前の打席空振り三振に倒れた一番打者。右打席に入った彼女はすぐにバントの構えを見せる。

「送りか」
「まずはゲッツーを無くしたいってわけね」

ランナーを進めておけばダブルプレーの心配はなくなる。そうすれば次のバッターも打ちやすくなる。

(でもそれじゃあ四番には回らない)

仮に1アウト二塁にできても二番と三番が打てなかったらそこでチェンジになる。そうなればせっかくのランナーも意味を成さない。

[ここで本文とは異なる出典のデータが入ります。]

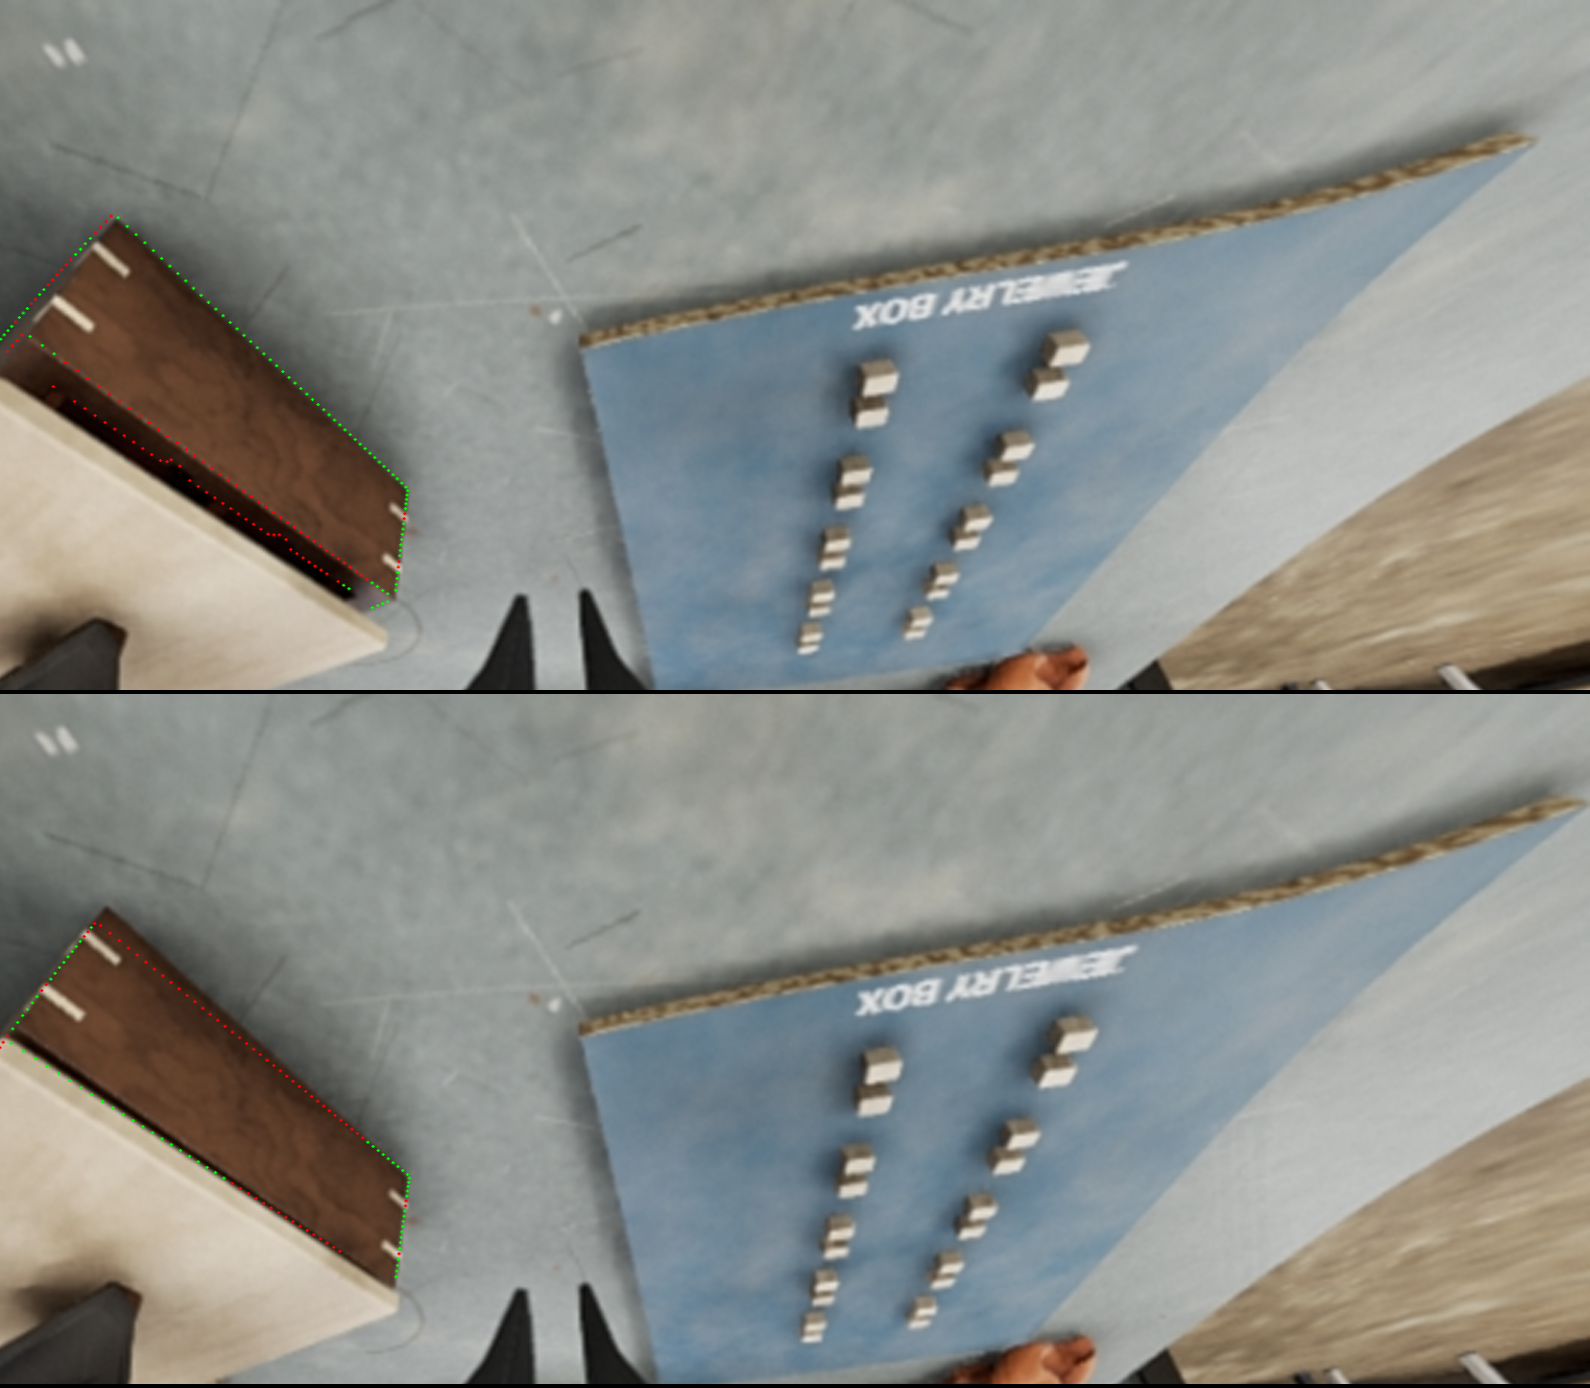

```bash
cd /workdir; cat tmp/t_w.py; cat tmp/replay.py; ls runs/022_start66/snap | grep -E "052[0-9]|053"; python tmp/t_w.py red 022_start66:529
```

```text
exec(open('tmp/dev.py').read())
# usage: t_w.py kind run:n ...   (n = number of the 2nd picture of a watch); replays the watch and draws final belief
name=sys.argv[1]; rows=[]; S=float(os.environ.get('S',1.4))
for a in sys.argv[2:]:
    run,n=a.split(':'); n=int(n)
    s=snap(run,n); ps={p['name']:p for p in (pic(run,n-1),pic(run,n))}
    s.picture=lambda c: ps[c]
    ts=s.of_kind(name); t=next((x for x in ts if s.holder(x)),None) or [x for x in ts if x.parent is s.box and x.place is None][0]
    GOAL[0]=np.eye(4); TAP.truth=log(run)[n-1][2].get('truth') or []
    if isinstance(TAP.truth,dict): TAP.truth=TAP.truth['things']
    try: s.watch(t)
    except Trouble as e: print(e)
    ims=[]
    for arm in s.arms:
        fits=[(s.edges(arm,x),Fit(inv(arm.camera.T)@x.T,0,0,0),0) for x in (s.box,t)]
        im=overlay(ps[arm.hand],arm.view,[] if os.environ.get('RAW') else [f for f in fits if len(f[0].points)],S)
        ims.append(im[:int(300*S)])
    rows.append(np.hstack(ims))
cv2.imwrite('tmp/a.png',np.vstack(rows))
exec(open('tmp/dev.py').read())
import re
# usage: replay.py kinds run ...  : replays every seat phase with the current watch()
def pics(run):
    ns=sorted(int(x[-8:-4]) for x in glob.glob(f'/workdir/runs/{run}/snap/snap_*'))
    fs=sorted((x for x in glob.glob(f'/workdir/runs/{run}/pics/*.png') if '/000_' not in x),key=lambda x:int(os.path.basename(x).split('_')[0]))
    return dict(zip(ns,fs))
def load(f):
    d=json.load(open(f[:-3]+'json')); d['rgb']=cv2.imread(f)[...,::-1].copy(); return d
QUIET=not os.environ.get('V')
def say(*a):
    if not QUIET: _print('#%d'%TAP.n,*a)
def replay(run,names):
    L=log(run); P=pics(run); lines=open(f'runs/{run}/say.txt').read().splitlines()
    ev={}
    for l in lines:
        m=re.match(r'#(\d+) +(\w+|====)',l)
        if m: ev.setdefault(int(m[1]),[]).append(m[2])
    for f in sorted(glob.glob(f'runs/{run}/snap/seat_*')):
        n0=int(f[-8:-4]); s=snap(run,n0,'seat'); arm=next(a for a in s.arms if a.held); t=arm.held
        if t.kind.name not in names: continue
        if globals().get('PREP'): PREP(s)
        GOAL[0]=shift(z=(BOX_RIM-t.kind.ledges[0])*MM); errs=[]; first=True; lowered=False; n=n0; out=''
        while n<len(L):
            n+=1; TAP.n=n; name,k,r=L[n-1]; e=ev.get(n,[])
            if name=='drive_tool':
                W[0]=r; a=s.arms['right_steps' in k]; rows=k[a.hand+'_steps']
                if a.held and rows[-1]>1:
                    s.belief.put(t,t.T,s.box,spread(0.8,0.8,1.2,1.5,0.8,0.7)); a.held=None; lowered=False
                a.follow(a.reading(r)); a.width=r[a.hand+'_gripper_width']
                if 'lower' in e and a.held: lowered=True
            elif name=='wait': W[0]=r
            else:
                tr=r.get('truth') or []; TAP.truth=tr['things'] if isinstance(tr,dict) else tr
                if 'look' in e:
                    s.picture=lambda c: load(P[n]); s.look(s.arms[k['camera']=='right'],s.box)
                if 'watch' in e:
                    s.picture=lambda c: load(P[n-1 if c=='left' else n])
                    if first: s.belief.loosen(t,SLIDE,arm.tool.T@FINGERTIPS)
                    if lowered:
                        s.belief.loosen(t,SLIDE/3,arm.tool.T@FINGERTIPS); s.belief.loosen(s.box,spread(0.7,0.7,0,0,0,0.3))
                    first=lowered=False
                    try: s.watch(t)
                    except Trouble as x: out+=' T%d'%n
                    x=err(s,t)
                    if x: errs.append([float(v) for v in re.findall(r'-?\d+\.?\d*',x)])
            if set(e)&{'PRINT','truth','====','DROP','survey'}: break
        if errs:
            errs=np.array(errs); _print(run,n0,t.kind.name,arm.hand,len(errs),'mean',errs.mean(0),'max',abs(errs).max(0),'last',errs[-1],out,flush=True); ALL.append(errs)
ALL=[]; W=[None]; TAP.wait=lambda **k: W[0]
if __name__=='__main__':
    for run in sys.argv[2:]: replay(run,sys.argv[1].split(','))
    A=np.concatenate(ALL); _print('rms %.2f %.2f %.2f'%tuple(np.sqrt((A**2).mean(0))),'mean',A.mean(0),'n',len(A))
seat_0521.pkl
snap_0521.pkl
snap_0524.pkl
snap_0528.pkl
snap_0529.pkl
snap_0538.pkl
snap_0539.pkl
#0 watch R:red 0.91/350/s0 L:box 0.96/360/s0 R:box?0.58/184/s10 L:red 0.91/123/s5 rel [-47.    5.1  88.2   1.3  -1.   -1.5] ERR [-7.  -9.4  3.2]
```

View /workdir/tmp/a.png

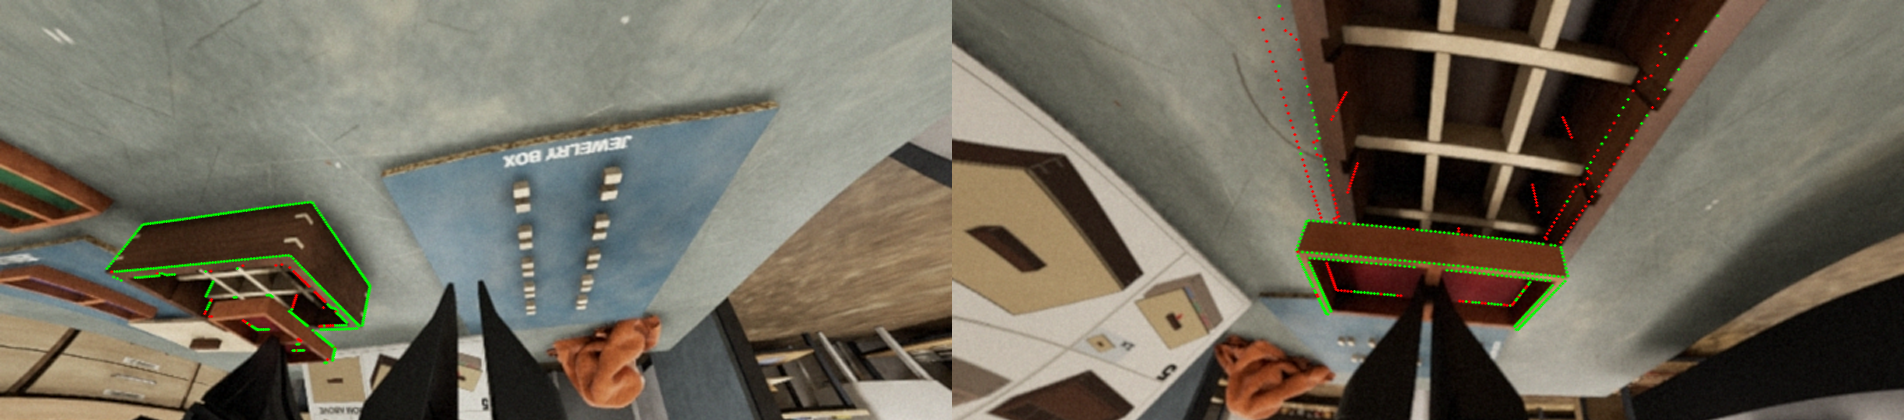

バッテリーもそれがわかっているからか早々にサインを決めて投球に入る。すると桜華はここでランナーを走らせてきた。

「走った!!」

この声で元々二塁ベースよりにいたショートがそちらに動く。しかし彼女たちの動きはこれだけでは終わらなかった。

「バスター!?」

バントの構えをしていたバッターがバットを引く。それを見てダッシュをしていたサードが慌てて立ち止まるが、バッターは容赦なくそちらを狙って振る。

ギンッ

外角のストレート。バントをさせようとしていたバッテリーはやりやすい投球を選択した。バッターはそれを無理矢理引っ張りにかかるが打球はどん詰まり。普通ならサードの守備範囲だが……

「くっ」

前進していたサードが飛び付くがわずかに届かない。それでもショートが突進して捕球すれば十分に一塁をアウトにできる当たり。

「やばっ」

しかし肝心のそこにショートがいなかった。一塁ランナーの盗塁を見て二塁ベースに向かっていた宮川さんは大急ぎで打球を処理に向かう。結果、外野までは転がらなかったものの一塁ランナーも打者走者も塁に残す形になってしまった。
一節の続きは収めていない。